What I’d watch out for if you try this

• Tool-call parser support is the gating factor. Don’t pick a model based on benchmark scores alone. If vLLM doesn’t have a parser for it, the agent loop won’t survive contact with reality. Check before you commit.
• Prefix caching is non-negotiable for coding agents. Without it, every turn feels glacial because the same 80K of context gets reprocessed from scratch.
• Watch your --max-num-seqs.
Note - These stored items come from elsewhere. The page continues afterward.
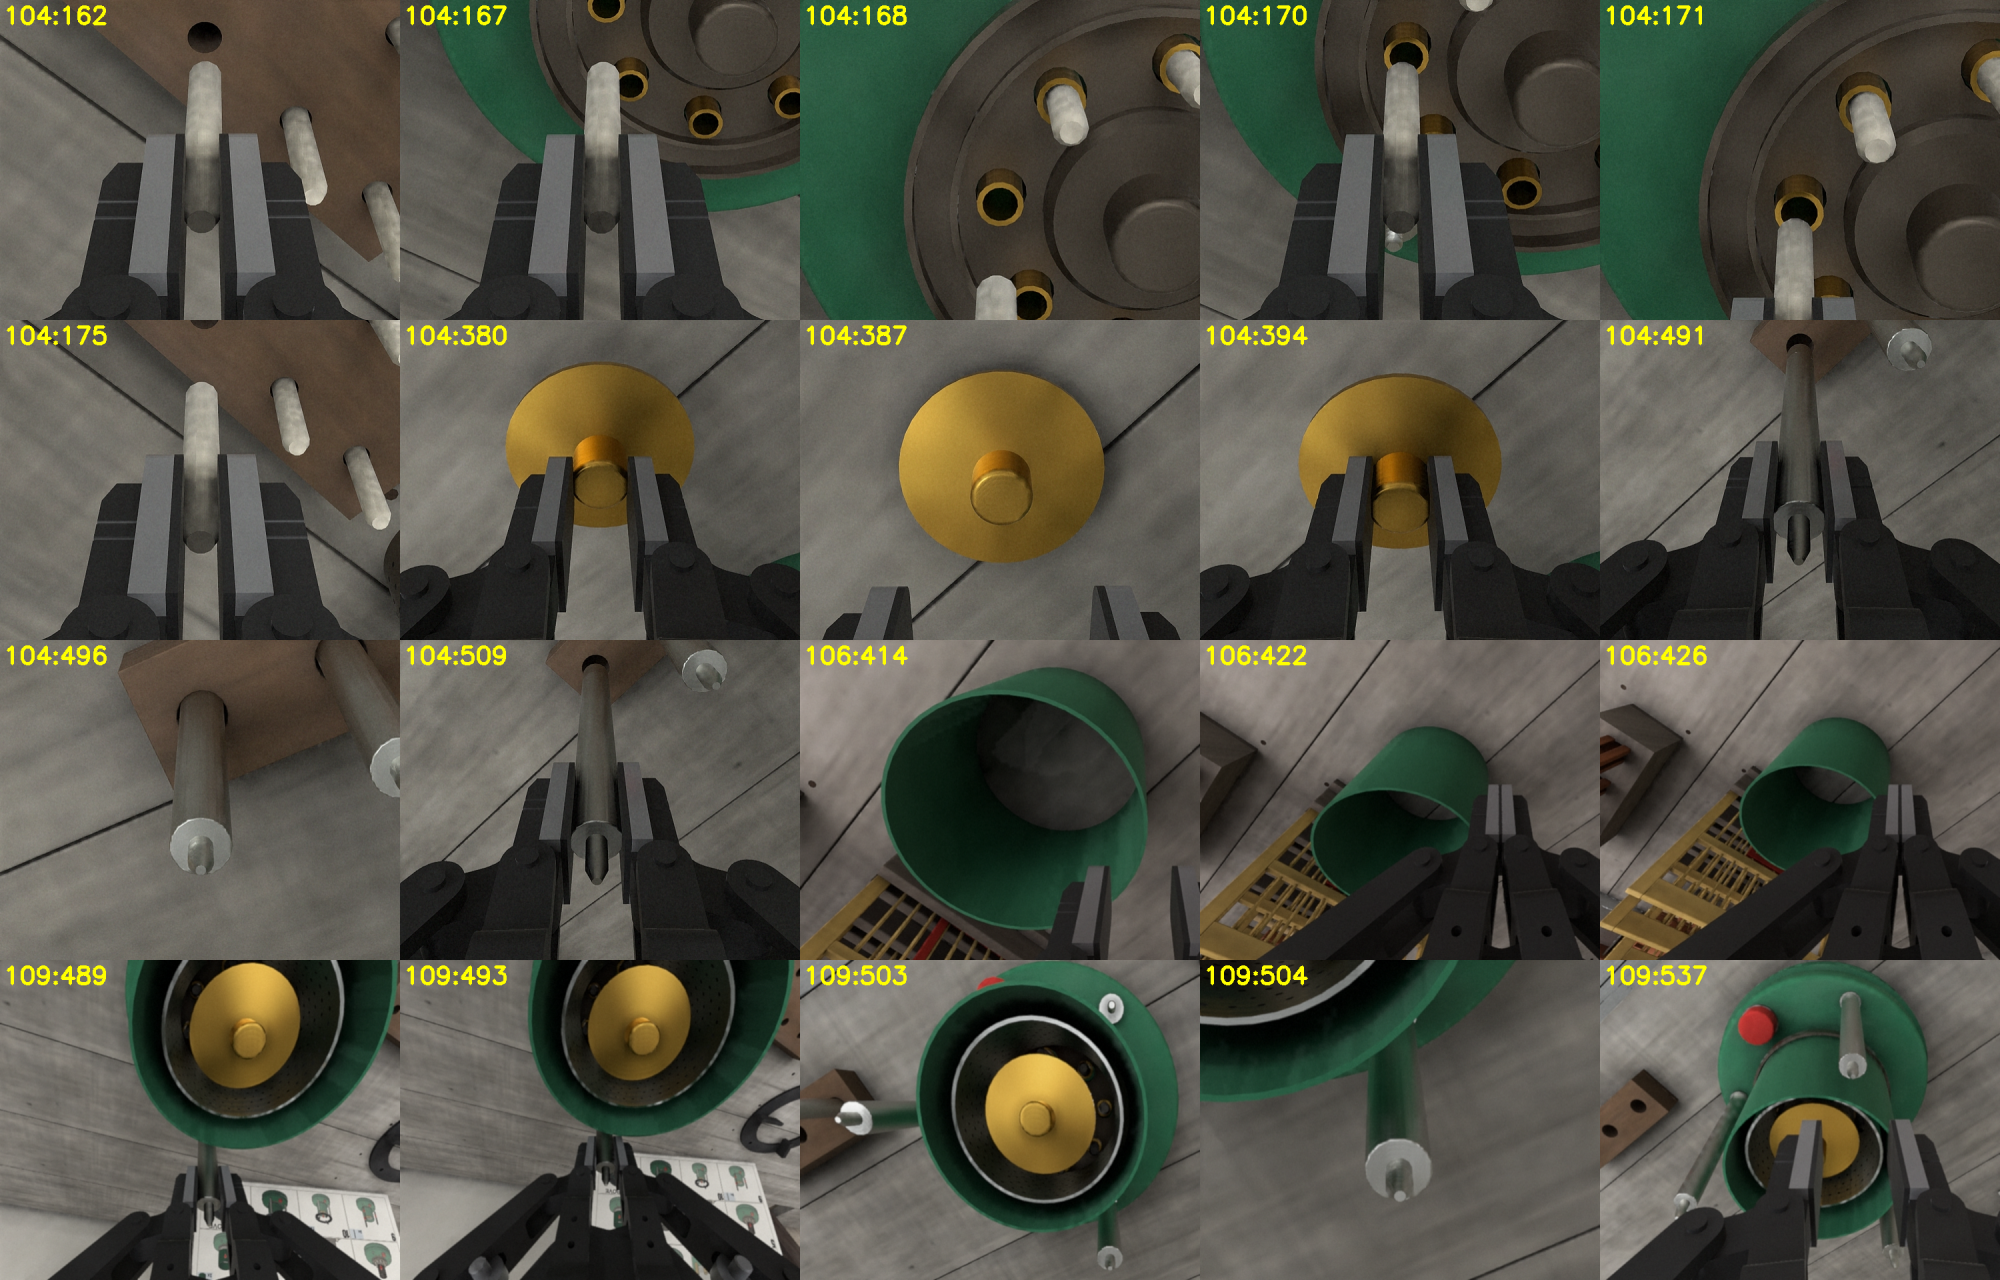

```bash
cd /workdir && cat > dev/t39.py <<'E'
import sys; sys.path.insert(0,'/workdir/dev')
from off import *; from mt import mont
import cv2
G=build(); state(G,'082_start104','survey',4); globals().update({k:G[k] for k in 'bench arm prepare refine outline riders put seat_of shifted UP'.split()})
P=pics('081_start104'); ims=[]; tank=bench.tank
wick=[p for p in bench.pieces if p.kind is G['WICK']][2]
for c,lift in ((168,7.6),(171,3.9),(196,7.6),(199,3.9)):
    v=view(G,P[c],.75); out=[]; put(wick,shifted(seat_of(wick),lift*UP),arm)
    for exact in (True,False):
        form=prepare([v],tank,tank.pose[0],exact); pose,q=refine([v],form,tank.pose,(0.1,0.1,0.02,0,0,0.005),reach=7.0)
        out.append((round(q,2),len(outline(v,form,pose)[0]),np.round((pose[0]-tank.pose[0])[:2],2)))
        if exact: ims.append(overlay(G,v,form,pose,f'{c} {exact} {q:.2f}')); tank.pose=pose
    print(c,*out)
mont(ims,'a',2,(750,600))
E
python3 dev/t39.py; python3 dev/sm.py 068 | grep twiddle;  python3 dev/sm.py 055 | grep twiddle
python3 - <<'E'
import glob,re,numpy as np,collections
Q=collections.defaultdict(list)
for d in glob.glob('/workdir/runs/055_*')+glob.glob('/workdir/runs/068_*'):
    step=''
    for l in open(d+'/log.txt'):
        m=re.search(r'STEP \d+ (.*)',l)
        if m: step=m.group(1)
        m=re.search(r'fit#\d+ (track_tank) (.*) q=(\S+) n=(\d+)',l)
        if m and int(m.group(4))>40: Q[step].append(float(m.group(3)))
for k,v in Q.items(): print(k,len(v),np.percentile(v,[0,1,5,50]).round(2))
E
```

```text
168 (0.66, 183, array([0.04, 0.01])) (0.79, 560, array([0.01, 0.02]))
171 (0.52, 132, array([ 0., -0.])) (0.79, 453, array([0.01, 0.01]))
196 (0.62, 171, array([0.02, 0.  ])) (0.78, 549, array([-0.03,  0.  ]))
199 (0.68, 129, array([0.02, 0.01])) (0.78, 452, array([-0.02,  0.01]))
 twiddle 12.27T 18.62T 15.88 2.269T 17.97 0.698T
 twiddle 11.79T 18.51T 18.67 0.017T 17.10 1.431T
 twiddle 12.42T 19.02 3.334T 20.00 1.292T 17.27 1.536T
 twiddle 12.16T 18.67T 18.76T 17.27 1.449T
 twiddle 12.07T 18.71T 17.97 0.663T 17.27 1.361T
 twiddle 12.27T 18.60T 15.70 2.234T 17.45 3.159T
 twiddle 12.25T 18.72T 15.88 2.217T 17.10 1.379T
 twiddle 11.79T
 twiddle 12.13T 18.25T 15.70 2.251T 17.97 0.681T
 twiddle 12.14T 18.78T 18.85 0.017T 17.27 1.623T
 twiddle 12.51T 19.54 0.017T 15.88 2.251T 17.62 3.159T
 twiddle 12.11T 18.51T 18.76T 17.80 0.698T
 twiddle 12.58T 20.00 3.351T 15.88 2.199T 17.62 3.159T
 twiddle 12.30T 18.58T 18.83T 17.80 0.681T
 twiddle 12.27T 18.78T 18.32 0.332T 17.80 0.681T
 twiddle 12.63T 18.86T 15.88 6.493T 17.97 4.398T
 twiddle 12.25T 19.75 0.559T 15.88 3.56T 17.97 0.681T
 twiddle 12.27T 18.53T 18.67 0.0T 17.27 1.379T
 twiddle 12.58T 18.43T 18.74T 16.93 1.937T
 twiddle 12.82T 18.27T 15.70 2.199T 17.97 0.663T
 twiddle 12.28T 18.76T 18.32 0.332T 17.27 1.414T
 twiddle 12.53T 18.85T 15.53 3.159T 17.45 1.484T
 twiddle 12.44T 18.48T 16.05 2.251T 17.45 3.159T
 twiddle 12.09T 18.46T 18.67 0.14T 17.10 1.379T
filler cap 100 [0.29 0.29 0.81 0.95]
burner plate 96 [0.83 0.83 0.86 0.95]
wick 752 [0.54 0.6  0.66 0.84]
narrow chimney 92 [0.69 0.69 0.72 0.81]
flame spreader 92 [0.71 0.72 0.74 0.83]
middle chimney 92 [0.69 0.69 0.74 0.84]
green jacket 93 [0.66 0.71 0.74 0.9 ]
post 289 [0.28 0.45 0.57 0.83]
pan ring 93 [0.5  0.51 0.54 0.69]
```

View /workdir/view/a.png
Sixteen is fine for a single developer. If you’re putting this behind a multi-tenant proxy, you want to think hard about concurrency, queueing, and per-tenant rate limits — otherwise one heavy user starves everyone else.
• Tool-calling quality varies wildly across models. Even when the parser exists, some models hallucinate arguments, skip required fields, or refuse to call tools when they should. Burn a few hours on real tasks before declaring victory.
• The CLI is still proprietary. Anthropic could change the env-var contract or harden the client at any point. This is a useful workflow today, not a foundation to bet a product on.

The bigger picture

The pattern here — keep the great client, swap the model — is going to keep showing up. Coding agents, voice agents, document agents: the harness and the model are increasingly separable, and the open ecosystem is catching up fast on the model side while the closed ecosystem still has the edge on UX.

If you’re running self-hosted infrastructure already, this is one of those small wins that costs almost nothing to set up and gives you a genuinely better developer experience on your own hardware. Worth half an afternoon.